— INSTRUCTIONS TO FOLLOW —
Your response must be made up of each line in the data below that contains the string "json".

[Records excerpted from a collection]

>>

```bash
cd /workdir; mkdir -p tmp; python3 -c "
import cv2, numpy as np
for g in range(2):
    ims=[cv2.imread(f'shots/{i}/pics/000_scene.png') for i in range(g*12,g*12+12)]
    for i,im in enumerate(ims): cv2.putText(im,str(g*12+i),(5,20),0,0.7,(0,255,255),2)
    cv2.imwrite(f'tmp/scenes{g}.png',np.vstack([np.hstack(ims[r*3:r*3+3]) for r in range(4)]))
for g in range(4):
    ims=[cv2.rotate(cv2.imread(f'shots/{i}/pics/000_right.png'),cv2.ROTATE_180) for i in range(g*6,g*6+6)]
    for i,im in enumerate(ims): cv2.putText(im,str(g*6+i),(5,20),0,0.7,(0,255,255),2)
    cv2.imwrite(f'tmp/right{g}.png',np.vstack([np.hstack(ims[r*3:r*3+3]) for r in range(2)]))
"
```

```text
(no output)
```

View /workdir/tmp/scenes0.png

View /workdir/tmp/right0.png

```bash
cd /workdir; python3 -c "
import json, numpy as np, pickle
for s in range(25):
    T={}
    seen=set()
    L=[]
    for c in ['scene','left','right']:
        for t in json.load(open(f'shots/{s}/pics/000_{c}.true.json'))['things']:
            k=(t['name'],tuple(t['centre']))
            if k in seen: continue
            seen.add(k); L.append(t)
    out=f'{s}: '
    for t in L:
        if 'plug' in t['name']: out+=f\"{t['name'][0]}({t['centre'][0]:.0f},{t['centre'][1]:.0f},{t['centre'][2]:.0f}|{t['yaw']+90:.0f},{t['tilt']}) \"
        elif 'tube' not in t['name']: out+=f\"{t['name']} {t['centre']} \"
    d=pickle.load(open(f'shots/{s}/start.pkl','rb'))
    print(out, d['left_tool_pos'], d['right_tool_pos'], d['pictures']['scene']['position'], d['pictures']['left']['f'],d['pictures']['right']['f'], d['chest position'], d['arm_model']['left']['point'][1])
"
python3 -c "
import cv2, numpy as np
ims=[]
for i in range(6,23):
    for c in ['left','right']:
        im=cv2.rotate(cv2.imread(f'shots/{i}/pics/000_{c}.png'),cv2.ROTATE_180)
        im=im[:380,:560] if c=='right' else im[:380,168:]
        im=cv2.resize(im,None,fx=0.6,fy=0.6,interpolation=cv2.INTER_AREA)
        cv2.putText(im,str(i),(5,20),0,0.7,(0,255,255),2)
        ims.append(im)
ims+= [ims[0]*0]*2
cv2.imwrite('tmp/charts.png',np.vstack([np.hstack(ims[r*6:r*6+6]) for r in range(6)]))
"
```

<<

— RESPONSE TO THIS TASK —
import json, numpy as np, pickle
        for t in json.load(open(f'shots/{s}/pics/000_{c}.true.json'))['things']:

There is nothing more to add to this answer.